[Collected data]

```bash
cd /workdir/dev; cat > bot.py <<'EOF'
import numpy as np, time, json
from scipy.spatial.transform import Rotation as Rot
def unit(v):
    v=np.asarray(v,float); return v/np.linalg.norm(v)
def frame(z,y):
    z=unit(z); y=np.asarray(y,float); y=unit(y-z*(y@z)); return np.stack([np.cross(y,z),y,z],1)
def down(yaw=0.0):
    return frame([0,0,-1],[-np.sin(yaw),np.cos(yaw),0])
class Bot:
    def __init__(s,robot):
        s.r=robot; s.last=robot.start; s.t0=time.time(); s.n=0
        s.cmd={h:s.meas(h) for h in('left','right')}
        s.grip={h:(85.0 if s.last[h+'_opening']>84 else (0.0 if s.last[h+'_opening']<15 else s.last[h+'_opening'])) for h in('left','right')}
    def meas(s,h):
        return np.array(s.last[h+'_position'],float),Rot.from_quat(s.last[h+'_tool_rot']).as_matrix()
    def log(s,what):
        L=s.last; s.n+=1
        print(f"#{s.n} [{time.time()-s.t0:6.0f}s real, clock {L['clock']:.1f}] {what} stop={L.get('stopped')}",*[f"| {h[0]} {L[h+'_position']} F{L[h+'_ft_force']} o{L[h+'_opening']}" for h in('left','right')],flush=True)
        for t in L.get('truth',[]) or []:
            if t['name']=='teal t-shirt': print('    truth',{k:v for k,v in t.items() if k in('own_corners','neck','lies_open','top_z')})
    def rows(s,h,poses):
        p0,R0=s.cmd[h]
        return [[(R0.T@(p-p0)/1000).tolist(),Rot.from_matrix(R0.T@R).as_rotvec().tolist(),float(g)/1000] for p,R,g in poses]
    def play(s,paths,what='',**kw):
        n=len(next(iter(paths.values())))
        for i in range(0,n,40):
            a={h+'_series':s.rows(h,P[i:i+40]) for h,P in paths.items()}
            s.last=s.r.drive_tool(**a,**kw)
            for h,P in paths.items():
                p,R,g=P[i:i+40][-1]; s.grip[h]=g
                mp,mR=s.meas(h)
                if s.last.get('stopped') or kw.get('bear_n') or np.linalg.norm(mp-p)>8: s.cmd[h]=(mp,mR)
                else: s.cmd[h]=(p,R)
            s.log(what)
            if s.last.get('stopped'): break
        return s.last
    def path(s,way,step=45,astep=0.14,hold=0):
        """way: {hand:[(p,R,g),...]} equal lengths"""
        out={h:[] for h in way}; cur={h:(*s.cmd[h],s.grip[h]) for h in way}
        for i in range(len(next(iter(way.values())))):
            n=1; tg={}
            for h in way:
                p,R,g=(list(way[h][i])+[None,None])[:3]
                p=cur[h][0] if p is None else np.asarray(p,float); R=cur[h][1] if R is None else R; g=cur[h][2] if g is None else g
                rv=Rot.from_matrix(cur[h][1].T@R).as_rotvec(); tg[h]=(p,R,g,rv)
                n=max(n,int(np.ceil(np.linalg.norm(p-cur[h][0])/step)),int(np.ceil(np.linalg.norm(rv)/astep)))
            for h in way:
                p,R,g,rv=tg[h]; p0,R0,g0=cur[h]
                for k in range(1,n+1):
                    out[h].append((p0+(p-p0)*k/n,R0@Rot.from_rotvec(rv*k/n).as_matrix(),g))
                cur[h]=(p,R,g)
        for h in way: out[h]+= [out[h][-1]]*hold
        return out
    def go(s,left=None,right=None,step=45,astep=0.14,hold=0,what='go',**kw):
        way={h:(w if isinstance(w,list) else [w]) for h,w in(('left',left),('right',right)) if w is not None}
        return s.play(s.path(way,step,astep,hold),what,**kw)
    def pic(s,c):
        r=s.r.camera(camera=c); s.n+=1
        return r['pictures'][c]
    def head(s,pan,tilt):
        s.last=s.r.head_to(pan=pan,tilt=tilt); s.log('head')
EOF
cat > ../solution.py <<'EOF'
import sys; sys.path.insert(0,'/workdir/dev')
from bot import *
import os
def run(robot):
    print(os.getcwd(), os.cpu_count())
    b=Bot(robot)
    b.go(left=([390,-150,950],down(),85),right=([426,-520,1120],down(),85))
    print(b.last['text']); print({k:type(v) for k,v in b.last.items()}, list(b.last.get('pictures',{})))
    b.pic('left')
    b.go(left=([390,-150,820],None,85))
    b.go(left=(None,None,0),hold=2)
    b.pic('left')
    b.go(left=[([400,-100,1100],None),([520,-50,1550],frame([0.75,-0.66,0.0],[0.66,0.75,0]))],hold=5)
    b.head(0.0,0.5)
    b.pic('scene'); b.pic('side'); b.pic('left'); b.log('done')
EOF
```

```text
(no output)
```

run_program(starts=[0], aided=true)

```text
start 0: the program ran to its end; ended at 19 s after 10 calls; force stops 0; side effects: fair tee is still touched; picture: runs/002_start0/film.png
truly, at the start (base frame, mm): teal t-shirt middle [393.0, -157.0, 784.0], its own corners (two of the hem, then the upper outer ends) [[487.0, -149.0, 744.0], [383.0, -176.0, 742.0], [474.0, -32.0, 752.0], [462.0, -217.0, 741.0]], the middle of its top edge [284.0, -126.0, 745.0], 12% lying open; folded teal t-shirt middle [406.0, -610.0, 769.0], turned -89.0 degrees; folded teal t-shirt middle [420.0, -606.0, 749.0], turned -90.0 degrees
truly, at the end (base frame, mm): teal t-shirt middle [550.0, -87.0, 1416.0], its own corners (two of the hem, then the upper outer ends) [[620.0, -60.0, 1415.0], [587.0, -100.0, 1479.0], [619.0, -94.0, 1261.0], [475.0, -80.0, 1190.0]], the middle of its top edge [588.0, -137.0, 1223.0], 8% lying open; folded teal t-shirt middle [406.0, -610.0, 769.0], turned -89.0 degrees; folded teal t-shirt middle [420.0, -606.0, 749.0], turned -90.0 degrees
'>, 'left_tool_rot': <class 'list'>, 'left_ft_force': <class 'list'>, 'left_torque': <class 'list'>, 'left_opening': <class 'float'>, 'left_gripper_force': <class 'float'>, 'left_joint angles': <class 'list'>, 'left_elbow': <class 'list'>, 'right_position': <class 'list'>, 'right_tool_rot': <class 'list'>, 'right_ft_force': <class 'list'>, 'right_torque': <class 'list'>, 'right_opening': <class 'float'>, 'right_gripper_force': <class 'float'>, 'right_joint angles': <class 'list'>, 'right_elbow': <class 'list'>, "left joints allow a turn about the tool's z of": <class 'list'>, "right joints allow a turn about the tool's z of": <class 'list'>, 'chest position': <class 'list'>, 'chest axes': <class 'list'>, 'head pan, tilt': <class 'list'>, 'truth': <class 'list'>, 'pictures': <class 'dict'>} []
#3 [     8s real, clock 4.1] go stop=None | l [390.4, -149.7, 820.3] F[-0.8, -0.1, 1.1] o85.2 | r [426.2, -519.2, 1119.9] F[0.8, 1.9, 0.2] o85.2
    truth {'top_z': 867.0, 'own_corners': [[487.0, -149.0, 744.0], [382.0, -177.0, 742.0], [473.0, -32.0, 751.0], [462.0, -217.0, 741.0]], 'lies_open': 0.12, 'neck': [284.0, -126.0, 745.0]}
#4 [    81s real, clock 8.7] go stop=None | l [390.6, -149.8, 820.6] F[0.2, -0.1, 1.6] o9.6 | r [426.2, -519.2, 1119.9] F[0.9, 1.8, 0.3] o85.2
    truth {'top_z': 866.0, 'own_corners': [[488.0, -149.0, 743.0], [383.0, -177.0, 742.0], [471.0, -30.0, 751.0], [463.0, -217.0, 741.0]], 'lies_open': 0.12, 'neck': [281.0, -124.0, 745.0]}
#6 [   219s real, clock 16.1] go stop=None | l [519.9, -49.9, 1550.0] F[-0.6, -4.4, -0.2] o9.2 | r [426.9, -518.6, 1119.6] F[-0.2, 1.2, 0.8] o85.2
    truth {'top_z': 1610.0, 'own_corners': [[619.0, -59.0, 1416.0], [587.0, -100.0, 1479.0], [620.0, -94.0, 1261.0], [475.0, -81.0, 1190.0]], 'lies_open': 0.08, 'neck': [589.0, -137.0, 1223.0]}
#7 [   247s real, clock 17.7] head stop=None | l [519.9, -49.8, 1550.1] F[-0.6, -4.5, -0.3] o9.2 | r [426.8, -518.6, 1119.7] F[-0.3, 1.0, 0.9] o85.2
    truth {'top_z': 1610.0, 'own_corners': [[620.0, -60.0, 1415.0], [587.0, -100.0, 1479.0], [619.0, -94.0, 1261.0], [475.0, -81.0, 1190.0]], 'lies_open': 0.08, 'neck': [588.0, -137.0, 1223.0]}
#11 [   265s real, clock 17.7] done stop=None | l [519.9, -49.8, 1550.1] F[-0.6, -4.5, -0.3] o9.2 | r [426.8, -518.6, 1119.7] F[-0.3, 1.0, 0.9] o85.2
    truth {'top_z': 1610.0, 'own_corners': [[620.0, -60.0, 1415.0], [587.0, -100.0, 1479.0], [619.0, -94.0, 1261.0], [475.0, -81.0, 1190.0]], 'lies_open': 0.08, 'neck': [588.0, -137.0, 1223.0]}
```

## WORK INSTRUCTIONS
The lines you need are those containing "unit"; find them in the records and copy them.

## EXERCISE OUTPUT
def unit(v):
    z=unit(z); y=np.asarray(y,float); y=unit(y-z*(y@z)); return np.stack([np.cross(y,z),y,z],1)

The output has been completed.